Susanna: Yeah, don’t mansplain how to answer a women-in-Hollywood question, Dave. I think the women-in- Hollywood problem is a chicken-and-egg problem, or rather, multiple chickens and eggs. Economics drive the creative, and for a long time, movies about men were just considered “movies,” whereas movies about women were considered niche and only appealing to women. This is to an extent still true, and what it does is represent movies about women as less profitable. Whether that’s true or not, it creates fewer opportunities for us. And at the same time, even though the current climate is welcoming hearing from us, we were raised in a very different climate so we are still adjusting to having the swagger and confidence to put our stories out there. What we can do to change that as women is just to ask ourselves “what would a dude do?” in situations where we are feeling uncertain.

Now that your first big-budget studio film has been released, is anything else in the works?

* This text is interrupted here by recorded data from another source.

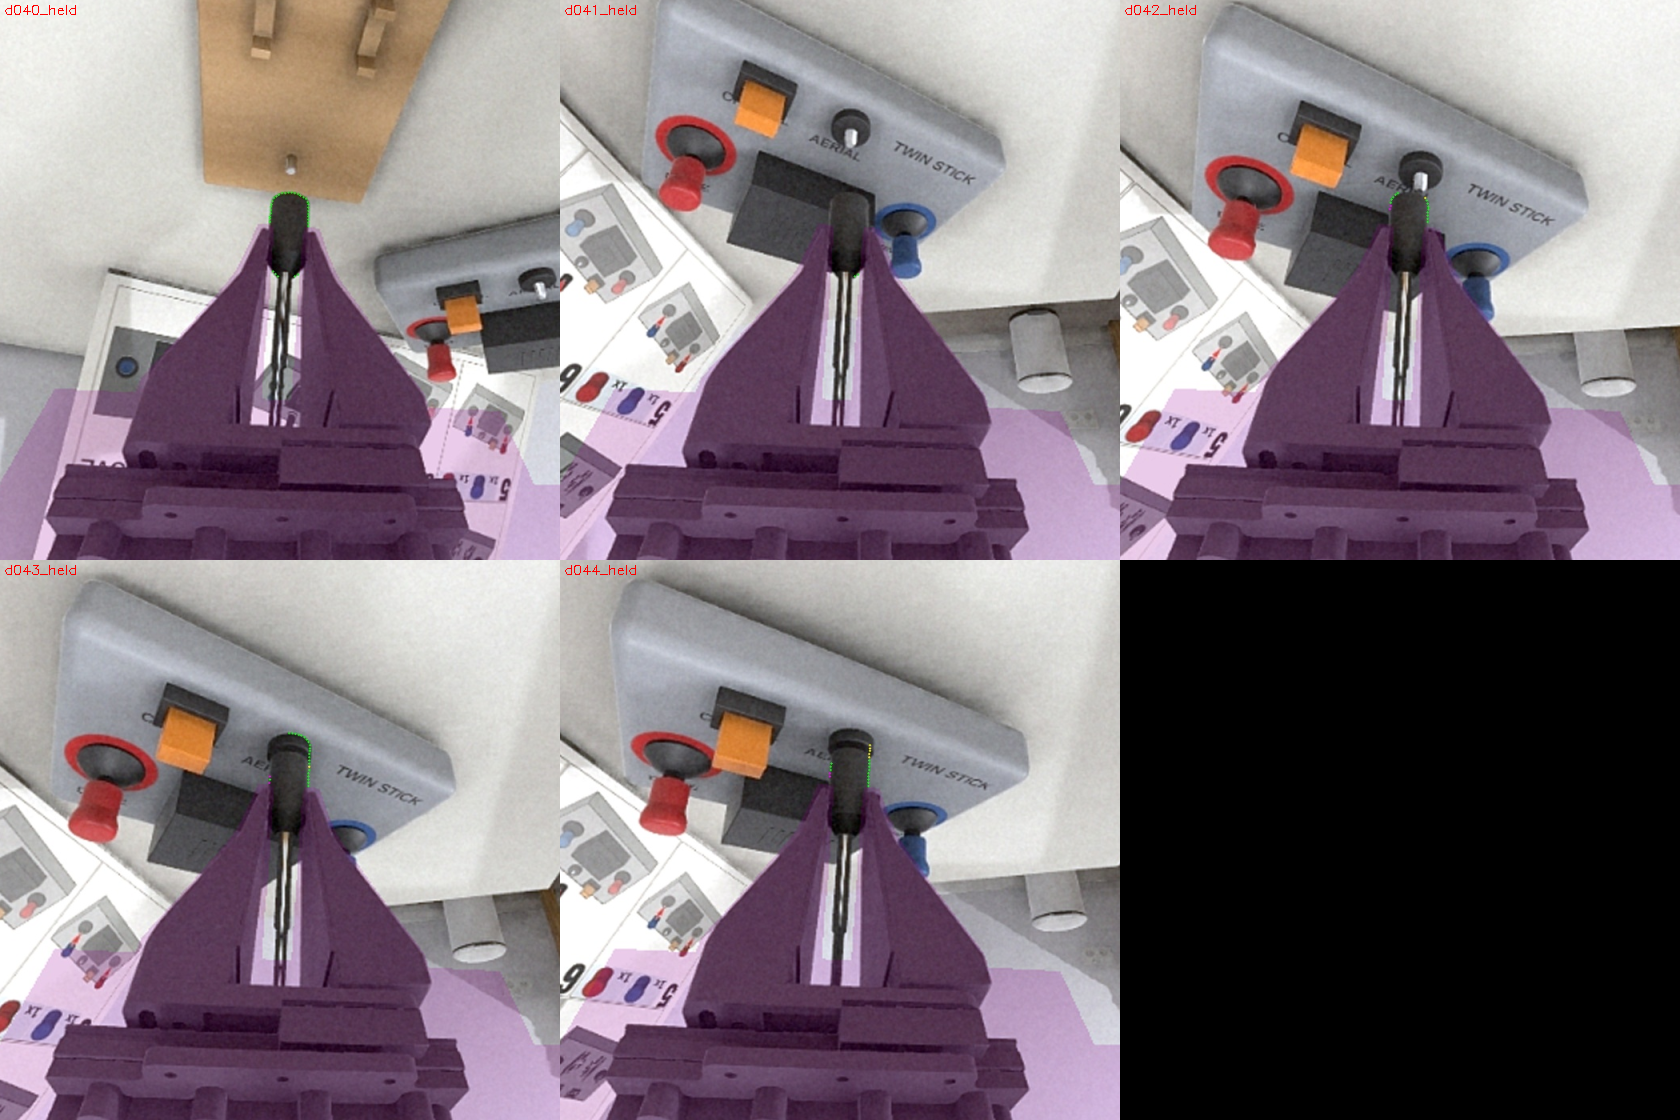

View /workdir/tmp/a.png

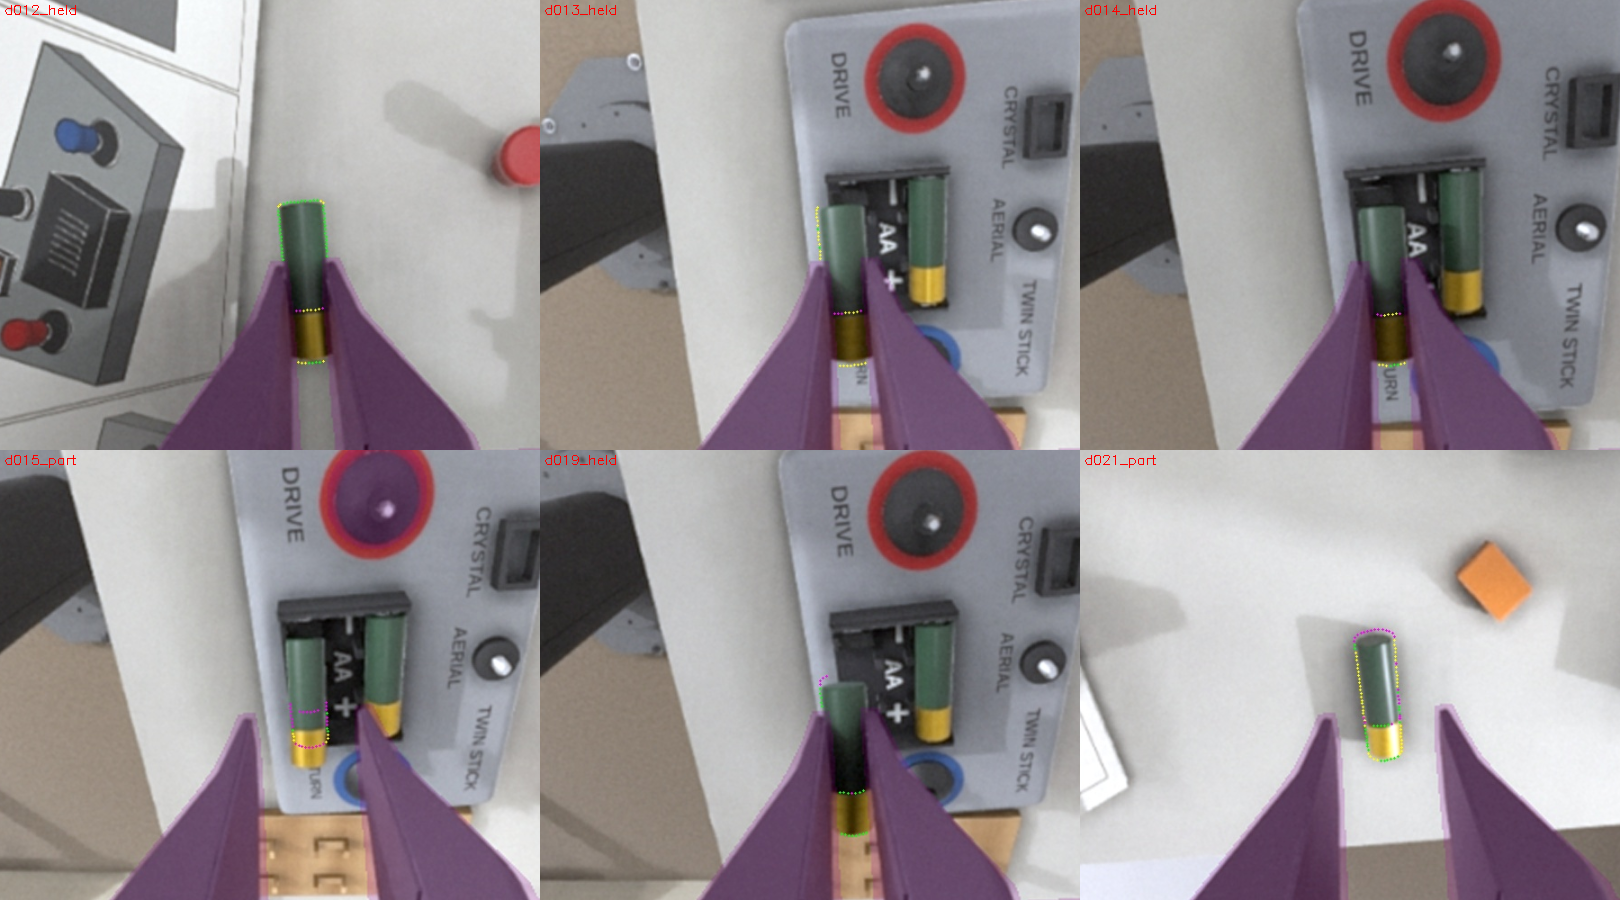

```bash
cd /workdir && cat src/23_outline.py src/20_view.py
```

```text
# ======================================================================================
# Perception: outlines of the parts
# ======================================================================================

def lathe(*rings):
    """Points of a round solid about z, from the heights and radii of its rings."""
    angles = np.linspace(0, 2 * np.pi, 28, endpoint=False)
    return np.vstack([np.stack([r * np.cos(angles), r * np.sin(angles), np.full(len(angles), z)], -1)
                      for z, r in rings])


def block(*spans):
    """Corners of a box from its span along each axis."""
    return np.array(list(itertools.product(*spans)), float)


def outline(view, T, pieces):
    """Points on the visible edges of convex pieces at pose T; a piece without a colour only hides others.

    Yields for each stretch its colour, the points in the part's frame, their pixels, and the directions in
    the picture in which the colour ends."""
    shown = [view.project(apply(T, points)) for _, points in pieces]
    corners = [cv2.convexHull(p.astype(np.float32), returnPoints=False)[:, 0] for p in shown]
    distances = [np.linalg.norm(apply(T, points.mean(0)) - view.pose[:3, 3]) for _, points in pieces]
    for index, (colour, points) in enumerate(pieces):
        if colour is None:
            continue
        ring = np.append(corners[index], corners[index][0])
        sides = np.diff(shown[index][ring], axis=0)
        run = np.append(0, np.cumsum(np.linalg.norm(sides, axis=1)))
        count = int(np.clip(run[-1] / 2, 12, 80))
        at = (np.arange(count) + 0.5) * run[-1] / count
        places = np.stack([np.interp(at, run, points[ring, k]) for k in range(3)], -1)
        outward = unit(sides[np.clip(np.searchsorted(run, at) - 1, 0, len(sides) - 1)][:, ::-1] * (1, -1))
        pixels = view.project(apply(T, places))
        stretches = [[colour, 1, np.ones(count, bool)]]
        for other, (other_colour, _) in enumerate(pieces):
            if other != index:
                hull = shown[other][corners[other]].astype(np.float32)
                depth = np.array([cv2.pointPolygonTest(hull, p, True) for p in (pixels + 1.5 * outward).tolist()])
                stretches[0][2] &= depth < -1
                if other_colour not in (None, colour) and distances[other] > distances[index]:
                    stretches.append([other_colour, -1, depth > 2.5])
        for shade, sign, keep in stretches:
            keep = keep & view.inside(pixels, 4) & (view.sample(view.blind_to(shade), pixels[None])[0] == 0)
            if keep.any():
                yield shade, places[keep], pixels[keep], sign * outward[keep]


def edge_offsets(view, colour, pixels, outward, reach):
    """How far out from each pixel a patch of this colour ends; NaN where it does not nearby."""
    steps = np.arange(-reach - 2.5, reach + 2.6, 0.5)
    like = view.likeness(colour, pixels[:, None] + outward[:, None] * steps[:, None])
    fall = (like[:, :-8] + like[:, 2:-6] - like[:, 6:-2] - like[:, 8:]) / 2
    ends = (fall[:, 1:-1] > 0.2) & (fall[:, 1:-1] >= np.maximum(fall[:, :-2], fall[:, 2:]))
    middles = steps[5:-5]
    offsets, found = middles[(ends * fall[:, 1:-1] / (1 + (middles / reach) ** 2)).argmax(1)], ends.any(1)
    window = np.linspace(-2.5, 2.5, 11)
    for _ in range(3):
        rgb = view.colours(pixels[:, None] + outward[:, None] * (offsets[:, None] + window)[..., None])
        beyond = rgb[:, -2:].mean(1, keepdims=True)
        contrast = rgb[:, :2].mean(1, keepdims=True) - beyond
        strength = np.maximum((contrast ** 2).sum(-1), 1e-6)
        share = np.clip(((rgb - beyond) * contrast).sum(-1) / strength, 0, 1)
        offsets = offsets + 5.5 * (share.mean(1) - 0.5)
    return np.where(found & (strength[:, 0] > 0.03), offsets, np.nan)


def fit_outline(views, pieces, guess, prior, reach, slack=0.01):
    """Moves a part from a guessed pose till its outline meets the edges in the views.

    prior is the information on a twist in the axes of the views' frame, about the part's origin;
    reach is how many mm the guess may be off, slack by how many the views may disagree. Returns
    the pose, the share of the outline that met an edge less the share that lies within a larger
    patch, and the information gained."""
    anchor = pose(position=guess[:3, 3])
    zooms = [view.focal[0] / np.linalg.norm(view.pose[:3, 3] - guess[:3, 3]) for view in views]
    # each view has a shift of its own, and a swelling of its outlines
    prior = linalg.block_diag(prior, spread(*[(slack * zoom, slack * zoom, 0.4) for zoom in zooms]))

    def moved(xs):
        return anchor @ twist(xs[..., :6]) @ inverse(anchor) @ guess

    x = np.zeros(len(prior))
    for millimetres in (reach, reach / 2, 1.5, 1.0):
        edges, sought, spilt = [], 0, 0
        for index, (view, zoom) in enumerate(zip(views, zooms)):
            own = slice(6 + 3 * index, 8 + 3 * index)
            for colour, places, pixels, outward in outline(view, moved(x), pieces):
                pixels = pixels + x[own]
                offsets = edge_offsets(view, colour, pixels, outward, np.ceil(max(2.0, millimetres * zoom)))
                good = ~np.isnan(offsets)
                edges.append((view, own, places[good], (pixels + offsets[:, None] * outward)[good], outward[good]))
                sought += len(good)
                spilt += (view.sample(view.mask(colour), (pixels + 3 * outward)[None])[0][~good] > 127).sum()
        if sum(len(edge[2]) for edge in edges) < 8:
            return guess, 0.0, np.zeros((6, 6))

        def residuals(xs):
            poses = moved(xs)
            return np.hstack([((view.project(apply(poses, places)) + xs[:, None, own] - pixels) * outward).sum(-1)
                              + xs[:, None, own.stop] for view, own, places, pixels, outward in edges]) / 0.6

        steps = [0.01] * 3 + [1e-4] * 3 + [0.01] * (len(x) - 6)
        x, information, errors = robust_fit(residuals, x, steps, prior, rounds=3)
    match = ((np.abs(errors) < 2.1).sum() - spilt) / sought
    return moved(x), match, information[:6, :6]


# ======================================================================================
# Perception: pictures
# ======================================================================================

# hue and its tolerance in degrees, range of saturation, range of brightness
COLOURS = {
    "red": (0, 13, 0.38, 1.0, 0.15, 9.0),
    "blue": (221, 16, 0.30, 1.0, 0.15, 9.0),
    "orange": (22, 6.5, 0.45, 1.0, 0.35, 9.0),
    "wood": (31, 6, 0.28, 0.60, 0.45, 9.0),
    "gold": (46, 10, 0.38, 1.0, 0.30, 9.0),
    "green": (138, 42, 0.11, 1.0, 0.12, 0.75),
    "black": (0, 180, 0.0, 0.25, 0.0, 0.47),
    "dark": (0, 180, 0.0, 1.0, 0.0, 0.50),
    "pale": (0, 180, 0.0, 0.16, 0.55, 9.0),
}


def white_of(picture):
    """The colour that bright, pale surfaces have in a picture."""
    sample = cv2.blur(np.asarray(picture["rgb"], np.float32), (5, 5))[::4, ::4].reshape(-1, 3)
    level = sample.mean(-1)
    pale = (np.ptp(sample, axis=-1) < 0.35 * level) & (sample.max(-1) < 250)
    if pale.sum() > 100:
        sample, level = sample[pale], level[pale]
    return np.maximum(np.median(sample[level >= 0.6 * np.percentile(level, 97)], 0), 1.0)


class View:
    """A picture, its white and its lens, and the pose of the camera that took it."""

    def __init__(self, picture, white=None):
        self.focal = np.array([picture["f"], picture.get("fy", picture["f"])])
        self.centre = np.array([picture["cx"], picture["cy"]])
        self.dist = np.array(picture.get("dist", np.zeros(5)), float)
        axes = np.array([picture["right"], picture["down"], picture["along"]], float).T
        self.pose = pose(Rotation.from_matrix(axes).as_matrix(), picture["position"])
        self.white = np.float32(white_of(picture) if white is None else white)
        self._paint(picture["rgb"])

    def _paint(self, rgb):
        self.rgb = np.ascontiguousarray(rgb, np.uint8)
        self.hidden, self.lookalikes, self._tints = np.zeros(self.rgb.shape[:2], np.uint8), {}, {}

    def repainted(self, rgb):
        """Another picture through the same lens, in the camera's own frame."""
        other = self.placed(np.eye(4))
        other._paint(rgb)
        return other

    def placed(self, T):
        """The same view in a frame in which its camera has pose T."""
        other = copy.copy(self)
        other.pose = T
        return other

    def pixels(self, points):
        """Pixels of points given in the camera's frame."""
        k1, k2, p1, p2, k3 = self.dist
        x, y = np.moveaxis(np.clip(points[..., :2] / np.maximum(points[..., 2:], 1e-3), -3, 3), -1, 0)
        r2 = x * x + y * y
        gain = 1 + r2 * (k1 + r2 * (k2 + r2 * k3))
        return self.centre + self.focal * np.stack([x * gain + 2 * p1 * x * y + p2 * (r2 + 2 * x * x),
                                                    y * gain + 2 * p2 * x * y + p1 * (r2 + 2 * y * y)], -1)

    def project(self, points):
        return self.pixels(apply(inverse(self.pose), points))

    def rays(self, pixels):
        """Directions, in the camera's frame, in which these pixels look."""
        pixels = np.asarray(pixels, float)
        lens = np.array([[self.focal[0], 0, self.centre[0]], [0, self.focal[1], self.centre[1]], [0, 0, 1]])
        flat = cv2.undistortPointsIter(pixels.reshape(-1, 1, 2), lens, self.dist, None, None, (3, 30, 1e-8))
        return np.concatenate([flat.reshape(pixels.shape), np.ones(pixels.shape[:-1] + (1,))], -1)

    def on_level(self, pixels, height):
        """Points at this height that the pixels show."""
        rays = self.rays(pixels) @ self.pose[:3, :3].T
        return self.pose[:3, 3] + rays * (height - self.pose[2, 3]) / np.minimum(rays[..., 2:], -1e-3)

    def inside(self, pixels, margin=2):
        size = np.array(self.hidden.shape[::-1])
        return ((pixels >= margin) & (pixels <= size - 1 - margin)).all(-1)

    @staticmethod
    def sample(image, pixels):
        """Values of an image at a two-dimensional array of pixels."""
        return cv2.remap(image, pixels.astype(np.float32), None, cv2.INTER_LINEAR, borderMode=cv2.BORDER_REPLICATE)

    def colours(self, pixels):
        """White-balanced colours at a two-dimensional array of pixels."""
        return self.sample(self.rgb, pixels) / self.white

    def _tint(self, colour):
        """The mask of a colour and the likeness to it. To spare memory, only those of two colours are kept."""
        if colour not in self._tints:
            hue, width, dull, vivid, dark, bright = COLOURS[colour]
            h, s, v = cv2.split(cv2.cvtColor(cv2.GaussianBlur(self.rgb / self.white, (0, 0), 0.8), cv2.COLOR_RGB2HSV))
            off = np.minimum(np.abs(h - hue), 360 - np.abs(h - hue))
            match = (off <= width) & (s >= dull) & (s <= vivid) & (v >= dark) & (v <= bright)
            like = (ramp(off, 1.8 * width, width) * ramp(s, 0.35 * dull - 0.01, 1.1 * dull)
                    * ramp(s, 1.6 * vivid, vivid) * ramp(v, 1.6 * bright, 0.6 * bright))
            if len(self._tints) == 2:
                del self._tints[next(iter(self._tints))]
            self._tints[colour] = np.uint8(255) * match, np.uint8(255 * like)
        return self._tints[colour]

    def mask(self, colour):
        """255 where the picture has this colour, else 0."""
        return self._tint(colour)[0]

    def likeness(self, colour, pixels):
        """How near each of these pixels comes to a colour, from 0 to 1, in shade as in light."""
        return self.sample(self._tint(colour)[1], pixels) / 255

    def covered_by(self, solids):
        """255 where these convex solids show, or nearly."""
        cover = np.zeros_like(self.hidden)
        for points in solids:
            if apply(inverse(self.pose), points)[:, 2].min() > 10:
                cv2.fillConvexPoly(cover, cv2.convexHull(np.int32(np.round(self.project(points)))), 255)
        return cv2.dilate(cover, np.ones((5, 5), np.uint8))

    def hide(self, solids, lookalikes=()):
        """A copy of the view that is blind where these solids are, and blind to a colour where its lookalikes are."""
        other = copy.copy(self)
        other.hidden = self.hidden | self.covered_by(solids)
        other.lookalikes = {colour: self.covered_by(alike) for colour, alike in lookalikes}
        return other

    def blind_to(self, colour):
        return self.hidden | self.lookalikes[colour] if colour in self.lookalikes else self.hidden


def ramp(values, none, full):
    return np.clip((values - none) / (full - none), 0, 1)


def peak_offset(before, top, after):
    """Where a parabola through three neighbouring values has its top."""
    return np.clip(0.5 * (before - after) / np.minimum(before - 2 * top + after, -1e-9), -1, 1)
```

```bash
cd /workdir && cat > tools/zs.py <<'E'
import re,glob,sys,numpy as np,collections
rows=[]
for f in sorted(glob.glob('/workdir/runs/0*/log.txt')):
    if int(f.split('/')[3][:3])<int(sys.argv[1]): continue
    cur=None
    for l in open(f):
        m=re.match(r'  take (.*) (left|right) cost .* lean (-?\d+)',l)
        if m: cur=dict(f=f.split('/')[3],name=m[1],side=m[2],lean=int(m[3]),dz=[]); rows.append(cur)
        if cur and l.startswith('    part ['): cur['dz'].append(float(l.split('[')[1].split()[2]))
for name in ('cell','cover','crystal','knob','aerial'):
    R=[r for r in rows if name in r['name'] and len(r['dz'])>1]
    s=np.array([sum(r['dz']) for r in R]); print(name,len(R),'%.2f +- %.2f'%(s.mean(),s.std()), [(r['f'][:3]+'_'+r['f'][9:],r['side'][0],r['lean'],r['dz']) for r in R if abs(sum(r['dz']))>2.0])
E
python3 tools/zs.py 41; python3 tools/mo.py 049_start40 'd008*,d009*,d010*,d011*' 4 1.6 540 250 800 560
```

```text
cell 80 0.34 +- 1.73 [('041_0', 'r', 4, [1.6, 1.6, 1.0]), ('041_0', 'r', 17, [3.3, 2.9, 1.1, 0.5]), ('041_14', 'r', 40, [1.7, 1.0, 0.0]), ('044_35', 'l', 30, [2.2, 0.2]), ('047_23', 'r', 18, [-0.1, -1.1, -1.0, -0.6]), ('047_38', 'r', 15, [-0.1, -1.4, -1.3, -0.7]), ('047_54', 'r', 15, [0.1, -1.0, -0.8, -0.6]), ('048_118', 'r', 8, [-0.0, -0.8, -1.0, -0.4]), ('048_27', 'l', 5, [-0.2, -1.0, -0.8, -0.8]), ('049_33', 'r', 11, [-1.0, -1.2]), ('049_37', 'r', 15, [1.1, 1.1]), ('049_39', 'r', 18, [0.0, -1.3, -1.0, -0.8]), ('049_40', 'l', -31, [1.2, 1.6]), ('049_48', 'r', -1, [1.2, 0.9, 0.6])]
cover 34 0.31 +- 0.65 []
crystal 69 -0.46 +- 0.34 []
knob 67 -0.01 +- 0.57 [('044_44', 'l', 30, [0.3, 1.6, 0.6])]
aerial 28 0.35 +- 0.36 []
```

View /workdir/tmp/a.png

Susanna: We’re working on a few things! An action-adventure comedy, and a big epic superhero thing that tries to redefine that canon a bit and tap into the current zeitgeist around politically motivated, progressive young people who are frustrated with the government letting them down.

Lastly, do you have a favorite Jewish joke?

Susanna: I’m gonna let the former SNL writer who reads books about comedy supply this one.

David: Oh God. I can’t think of one.

Susanna: Here’s one. My dad has written a book of original limericks. Funny because it’s true.

The Spy Who Dumped Me is now playing in theaters everywhere.

Elazar Abrahams is a former intern at Tablet, and will attend Yeshiva University after a gap year at Netiv Aryeh in Jerusalem.